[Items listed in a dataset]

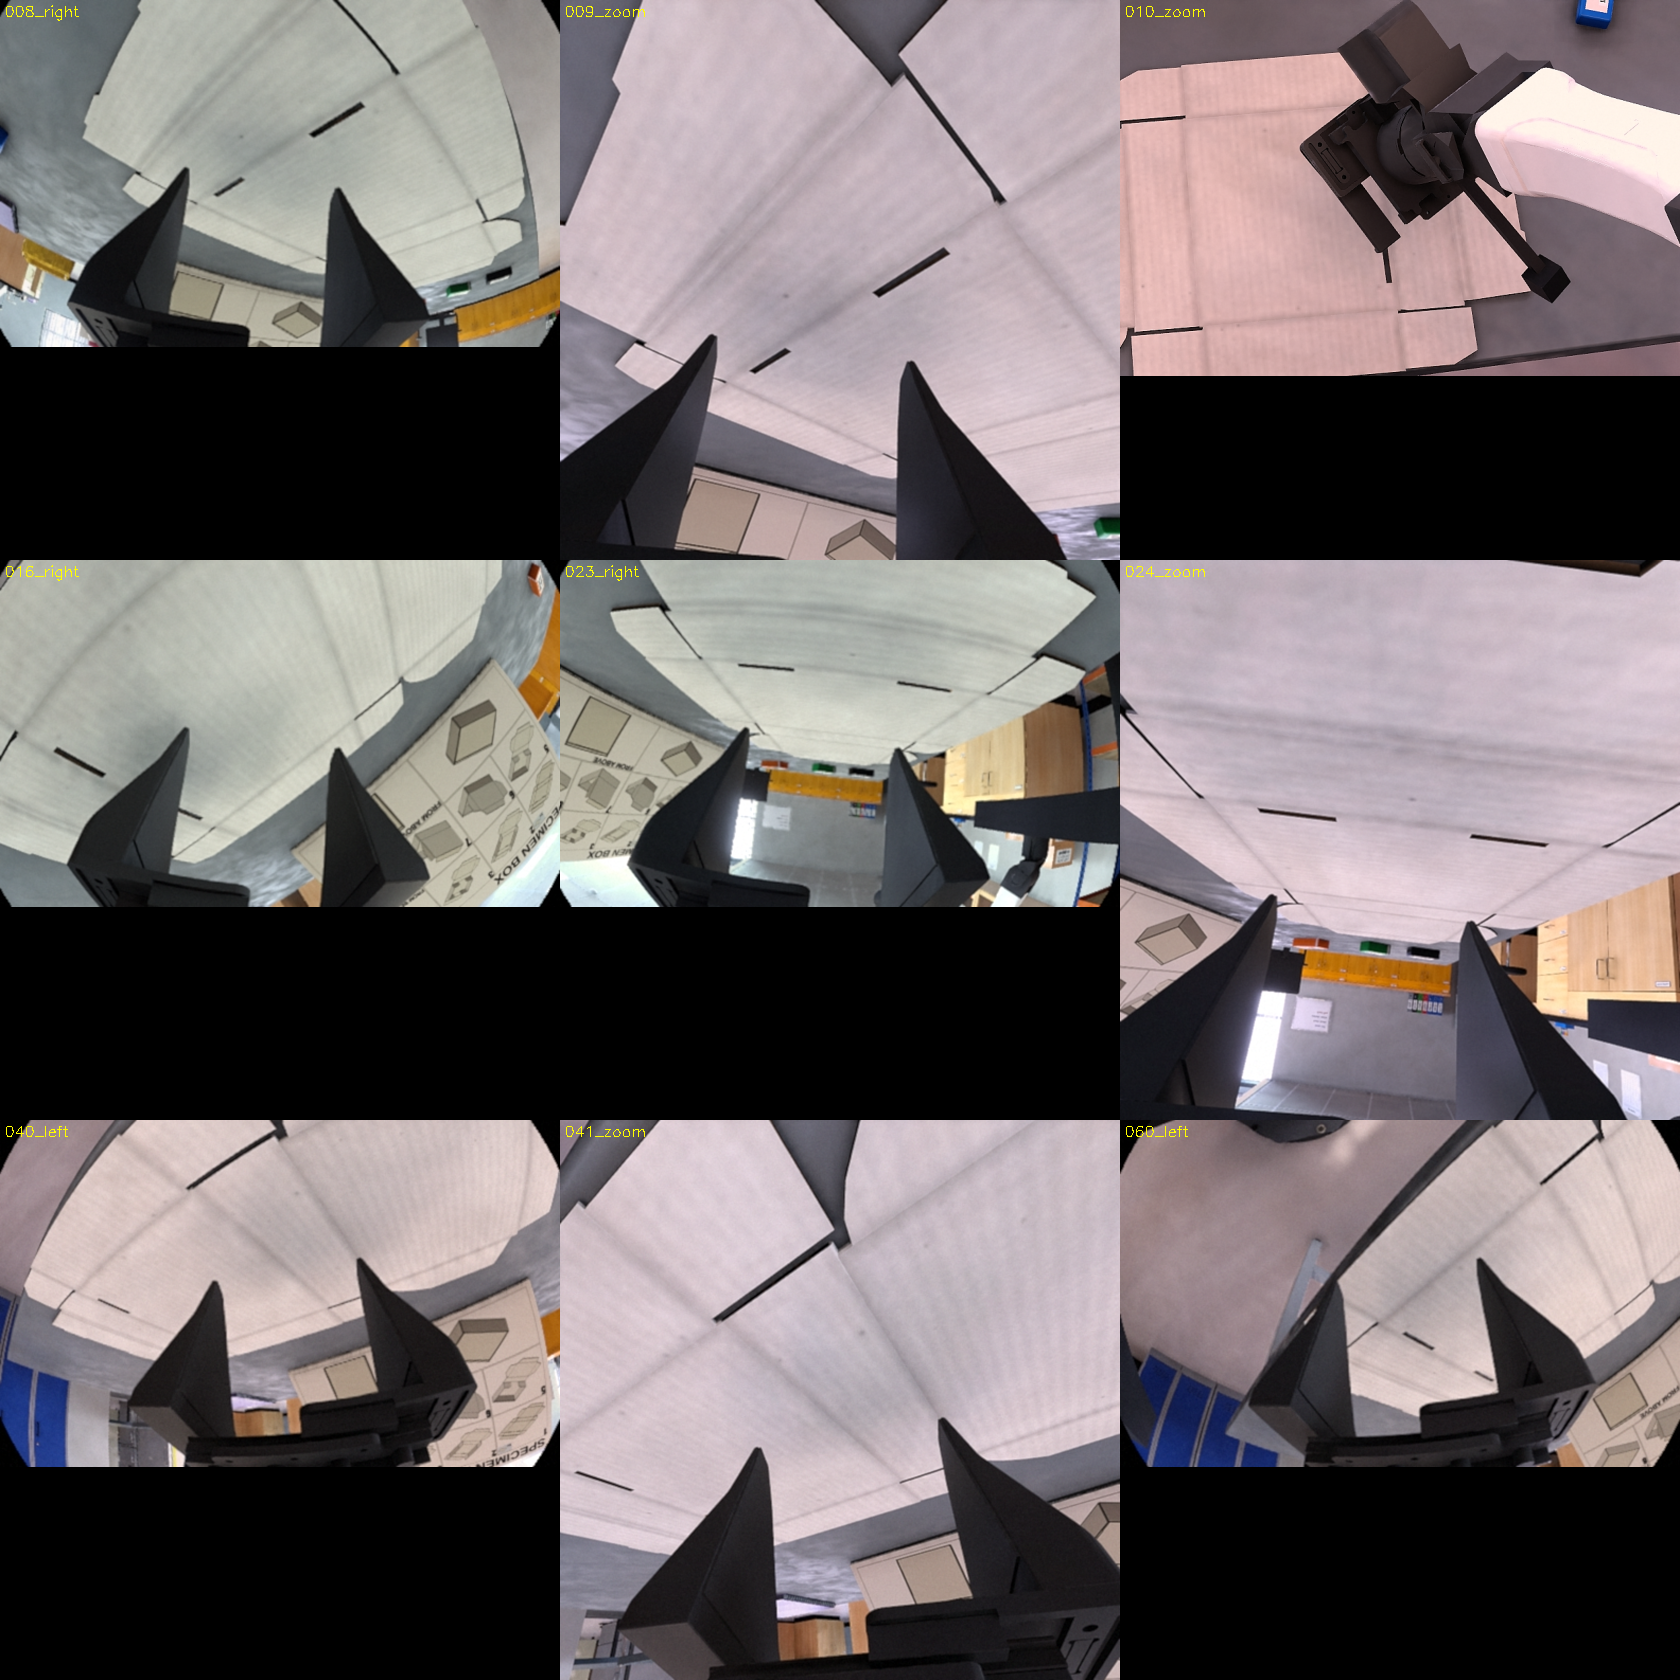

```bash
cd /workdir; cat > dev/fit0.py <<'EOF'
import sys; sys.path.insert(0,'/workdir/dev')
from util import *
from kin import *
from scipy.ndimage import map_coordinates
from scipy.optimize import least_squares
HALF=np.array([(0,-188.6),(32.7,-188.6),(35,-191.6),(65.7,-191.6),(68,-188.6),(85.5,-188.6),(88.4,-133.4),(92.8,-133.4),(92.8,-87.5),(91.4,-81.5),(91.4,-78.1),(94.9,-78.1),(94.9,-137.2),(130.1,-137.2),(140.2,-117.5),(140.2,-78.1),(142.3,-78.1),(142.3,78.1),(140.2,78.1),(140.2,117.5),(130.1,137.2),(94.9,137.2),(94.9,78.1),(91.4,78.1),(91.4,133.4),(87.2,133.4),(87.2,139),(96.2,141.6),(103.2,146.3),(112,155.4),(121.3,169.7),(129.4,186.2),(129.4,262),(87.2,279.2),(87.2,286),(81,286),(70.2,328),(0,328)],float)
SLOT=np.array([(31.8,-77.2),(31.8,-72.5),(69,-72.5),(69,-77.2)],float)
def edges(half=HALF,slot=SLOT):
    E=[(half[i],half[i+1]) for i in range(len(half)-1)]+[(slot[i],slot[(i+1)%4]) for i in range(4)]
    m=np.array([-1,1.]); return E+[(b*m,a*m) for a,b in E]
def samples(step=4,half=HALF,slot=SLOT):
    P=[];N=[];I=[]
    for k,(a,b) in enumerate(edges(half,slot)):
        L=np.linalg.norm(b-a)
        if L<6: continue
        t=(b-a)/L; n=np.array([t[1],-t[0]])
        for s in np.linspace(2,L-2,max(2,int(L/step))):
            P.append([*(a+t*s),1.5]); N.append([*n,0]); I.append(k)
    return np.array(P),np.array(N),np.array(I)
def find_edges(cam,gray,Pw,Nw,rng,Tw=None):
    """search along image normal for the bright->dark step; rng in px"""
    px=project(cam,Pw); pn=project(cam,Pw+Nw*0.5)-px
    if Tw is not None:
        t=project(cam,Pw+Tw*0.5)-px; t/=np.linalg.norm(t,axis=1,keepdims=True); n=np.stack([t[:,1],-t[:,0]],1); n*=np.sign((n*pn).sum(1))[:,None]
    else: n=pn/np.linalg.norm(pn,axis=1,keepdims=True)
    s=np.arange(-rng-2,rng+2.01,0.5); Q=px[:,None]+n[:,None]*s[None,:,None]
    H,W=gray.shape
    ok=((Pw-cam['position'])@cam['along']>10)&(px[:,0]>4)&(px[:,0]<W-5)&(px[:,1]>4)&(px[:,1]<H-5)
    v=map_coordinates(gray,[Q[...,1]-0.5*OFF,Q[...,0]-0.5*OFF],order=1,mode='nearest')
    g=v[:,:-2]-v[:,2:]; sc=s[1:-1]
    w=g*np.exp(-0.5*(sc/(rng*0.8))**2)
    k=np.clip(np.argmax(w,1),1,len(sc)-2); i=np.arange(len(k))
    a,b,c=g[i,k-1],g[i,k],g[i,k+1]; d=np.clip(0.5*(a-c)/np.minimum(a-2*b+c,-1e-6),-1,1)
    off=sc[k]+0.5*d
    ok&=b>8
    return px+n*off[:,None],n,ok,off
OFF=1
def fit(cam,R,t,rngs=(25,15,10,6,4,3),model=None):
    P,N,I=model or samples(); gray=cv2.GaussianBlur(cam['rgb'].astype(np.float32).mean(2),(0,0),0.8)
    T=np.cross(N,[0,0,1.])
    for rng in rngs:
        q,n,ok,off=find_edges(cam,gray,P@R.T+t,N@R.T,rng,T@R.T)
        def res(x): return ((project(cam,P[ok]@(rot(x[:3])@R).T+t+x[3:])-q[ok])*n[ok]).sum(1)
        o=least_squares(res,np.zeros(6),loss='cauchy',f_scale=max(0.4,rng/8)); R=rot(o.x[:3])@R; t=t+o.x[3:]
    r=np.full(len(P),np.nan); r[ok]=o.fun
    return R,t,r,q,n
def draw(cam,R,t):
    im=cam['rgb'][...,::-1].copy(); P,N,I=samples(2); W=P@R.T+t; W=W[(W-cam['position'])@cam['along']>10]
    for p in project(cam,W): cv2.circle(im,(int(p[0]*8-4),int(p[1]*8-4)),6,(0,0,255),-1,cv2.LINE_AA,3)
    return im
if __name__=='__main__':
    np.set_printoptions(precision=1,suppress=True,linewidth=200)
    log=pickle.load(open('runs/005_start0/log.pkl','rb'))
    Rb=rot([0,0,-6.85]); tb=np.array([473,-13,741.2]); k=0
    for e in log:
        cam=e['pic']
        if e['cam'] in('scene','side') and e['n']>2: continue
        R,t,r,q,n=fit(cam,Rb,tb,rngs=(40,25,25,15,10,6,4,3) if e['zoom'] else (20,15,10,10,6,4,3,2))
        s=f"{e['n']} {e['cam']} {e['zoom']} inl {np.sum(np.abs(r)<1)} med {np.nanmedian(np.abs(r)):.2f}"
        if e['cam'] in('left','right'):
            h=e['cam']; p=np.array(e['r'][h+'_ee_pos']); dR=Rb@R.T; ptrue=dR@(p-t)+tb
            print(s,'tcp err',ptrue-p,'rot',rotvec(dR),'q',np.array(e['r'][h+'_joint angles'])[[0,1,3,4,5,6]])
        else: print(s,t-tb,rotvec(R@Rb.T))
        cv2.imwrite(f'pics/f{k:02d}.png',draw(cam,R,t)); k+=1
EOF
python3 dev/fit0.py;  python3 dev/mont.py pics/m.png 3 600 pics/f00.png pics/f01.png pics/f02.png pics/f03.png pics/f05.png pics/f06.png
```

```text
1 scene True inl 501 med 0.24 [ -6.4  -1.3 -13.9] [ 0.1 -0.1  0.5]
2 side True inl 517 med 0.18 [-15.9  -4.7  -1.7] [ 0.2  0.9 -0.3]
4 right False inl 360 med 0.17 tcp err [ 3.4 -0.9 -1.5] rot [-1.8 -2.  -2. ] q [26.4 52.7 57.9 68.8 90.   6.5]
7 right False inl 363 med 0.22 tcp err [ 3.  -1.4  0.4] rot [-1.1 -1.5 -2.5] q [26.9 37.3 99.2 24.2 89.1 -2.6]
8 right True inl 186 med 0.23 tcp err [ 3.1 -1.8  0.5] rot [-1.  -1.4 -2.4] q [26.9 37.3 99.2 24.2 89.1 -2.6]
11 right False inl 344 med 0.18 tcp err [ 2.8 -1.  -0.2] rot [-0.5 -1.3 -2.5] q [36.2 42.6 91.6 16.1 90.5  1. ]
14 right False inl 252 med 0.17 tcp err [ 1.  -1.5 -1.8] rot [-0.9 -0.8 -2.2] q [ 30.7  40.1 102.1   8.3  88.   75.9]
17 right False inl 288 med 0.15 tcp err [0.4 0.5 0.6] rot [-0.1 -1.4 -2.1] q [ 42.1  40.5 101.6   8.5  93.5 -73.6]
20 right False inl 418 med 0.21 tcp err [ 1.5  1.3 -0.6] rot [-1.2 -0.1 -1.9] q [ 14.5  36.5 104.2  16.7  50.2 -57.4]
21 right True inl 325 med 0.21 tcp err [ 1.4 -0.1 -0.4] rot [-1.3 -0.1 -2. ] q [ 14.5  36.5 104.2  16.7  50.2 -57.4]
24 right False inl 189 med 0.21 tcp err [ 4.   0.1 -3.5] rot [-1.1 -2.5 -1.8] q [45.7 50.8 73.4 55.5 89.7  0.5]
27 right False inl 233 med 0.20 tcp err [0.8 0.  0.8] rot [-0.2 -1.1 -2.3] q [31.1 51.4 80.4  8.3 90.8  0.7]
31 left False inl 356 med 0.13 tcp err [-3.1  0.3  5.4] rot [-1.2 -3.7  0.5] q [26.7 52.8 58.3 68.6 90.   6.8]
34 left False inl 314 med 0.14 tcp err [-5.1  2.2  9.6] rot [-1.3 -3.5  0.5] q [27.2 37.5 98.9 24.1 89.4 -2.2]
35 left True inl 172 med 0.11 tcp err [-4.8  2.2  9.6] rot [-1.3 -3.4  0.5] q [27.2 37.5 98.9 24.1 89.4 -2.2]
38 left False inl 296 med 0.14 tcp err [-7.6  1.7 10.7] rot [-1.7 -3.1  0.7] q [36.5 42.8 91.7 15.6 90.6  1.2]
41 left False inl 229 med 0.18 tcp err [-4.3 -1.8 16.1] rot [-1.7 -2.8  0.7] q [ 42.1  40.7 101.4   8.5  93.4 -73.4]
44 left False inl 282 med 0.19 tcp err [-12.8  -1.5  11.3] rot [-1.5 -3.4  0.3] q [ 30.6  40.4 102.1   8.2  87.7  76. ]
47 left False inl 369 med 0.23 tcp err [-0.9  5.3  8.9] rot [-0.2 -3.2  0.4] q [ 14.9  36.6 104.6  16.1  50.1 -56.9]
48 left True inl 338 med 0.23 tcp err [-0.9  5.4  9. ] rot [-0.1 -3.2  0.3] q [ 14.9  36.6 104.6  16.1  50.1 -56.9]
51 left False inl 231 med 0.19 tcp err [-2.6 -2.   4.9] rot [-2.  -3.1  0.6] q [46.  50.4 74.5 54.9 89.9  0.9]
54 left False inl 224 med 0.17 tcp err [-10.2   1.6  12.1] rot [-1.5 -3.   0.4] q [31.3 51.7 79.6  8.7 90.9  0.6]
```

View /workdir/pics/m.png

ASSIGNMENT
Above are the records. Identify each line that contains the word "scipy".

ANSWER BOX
from scipy.ndimage import map_coordinates
from scipy.optimize import least_squares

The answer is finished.